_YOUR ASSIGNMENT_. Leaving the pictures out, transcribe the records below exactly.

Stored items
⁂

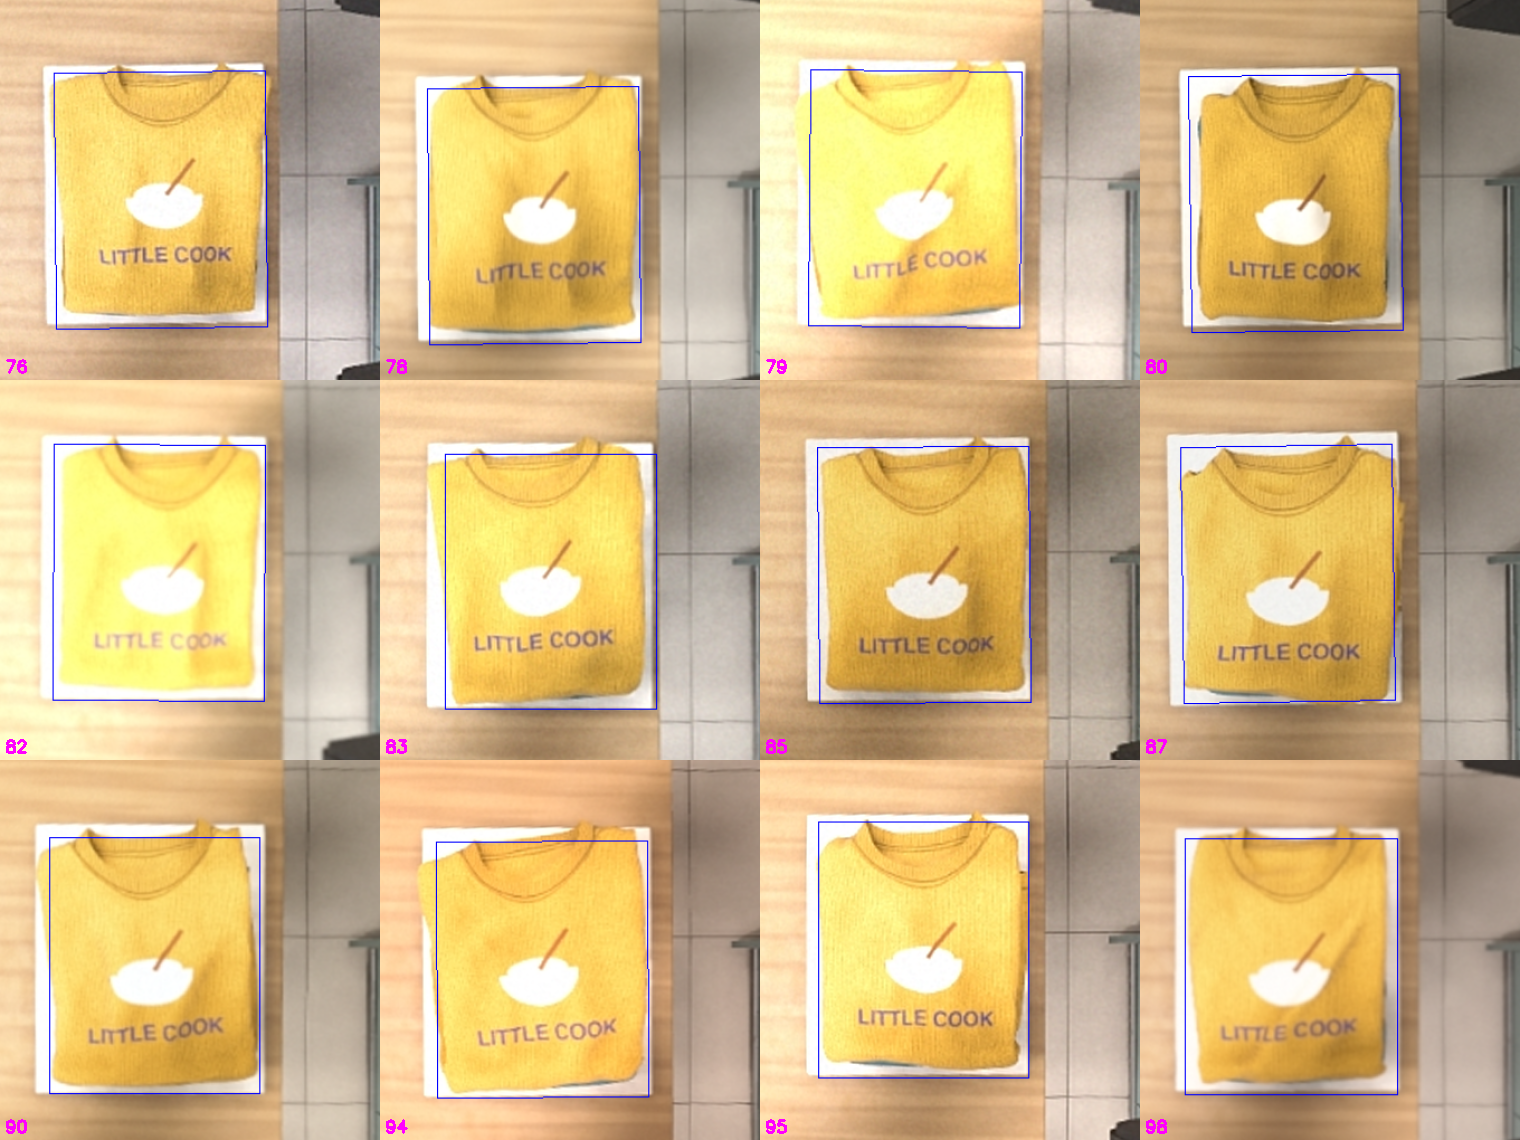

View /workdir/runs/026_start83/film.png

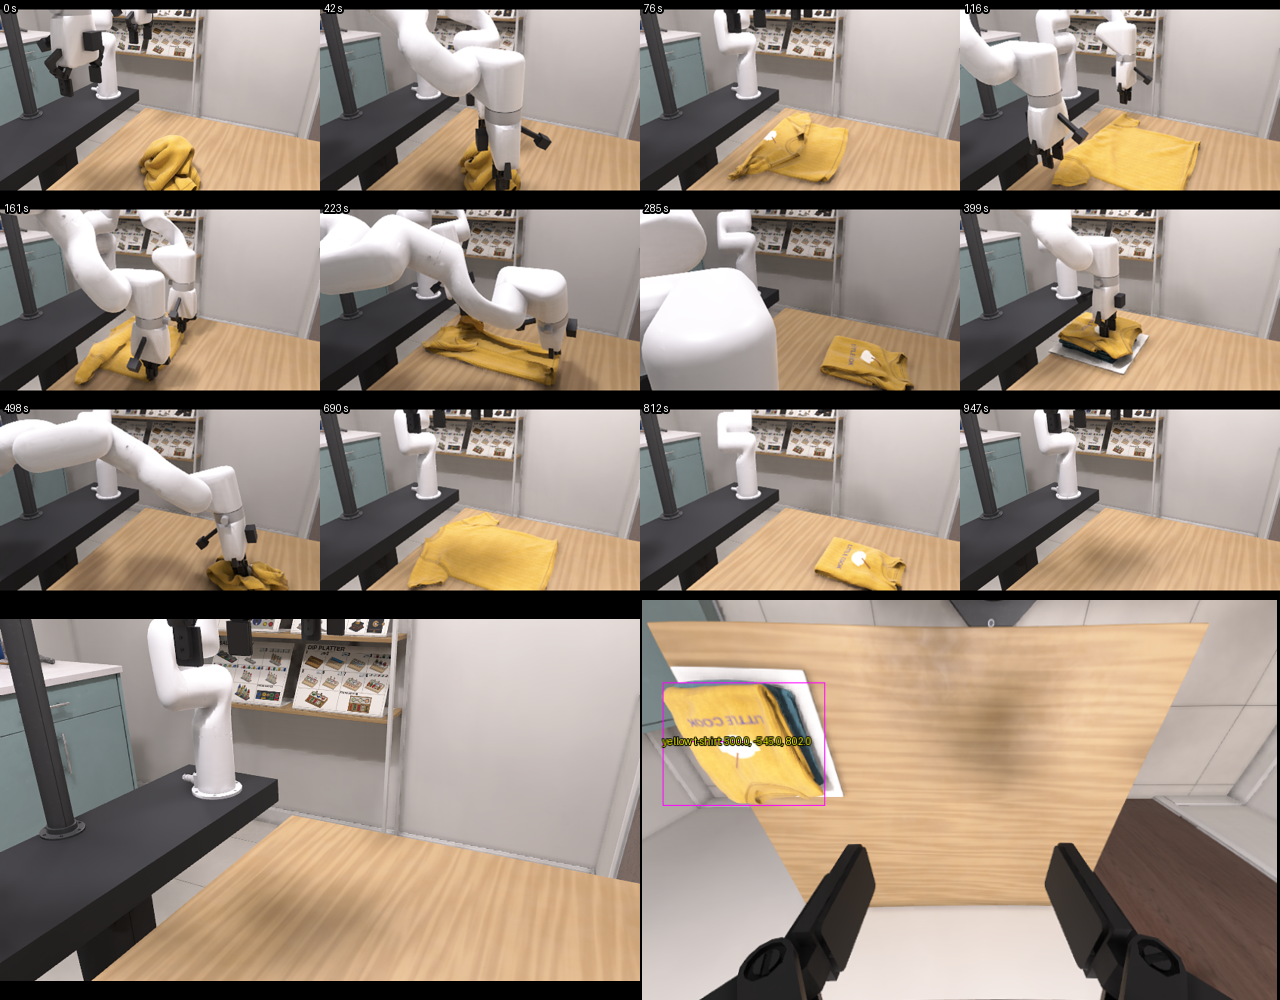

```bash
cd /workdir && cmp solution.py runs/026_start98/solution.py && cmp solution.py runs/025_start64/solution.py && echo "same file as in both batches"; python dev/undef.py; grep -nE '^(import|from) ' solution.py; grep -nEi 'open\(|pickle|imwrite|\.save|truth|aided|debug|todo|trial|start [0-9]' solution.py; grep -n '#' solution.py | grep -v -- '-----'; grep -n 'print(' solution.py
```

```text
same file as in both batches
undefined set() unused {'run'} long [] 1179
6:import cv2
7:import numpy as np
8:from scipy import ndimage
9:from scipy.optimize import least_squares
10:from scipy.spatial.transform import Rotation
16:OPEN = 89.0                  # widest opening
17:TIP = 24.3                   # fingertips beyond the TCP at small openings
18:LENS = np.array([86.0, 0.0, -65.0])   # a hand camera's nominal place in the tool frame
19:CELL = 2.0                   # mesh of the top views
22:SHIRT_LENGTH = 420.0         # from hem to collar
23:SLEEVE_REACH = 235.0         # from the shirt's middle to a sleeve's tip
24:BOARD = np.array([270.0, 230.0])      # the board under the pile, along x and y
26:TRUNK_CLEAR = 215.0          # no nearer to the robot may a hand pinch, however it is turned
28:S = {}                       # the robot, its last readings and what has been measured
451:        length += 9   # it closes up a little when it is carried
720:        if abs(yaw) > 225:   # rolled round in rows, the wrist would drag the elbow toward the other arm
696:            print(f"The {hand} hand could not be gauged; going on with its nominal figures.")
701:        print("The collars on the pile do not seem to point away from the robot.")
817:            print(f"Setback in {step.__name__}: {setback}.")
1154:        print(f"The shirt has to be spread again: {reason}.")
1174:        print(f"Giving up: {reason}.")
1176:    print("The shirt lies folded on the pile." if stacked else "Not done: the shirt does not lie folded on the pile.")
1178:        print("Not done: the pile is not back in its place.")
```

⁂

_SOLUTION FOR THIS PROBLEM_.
View /workdir/runs/026_start83/film.png


```bash
cd /workdir && cmp solution.py runs/026_start98/solution.py && cmp solution.py runs/025_start64/solution.py && echo "same file as in both batches"; python dev/undef.py; grep -nE '^(import|from) ' solution.py; grep -nEi 'open\(|pickle|imwrite|\.save|truth|aided|debug|todo|trial|start [0-9]' solution.py; grep -n '#' solution.py | grep -v -- '-----'; grep -n 'print(' solution.py
```

```text
same file as in both batches
undefined set() unused {'run'} long [] 1179
6:import cv2
7:import numpy as np
8:from scipy import ndimage
9:from scipy.optimize import least_squares
10:from scipy.spatial.transform import Rotation
16:OPEN = 89.0                  # widest opening
17:TIP = 24.3                   # fingertips beyond the TCP at small openings
18:LENS = np.array([86.0, 0.0, -65.0])   # a hand camera's nominal place in the tool frame
19:CELL = 2.0                   # mesh of the top views
22:SHIRT_LENGTH = 420.0         # from hem to collar
23:SLEEVE_REACH = 235.0         # from the shirt's middle to a sleeve's tip
24:BOARD = np.array([270.0, 230.0])      # the board under the pile, along x and y
26:TRUNK_CLEAR = 215.0          # no nearer to the robot may a hand pinch, however it is turned
28:S = {}                       # the robot, its last readings and what has been measured
451:        length += 9   # it closes up a little when it is carried
720:        if abs(yaw) > 225:   # rolled round in rows, the wrist would drag the elbow toward the other arm
696:            print(f"The {hand} hand could not be gauged; going on with its nominal figures.")
701:        print("The collars on the pile do not seem to point away from the robot.")
817:            print(f"Setback in {step.__name__}: {setback}.")
1154:        print(f"The shirt has to be spread again: {reason}.")
1174:        print(f"Giving up: {reason}.")
1176:    print("The shirt lies folded on the pile." if stacked else "Not done: the shirt does not lie folded on the pile.")
1178:        print("Not done: the pile is not back in its place.")
```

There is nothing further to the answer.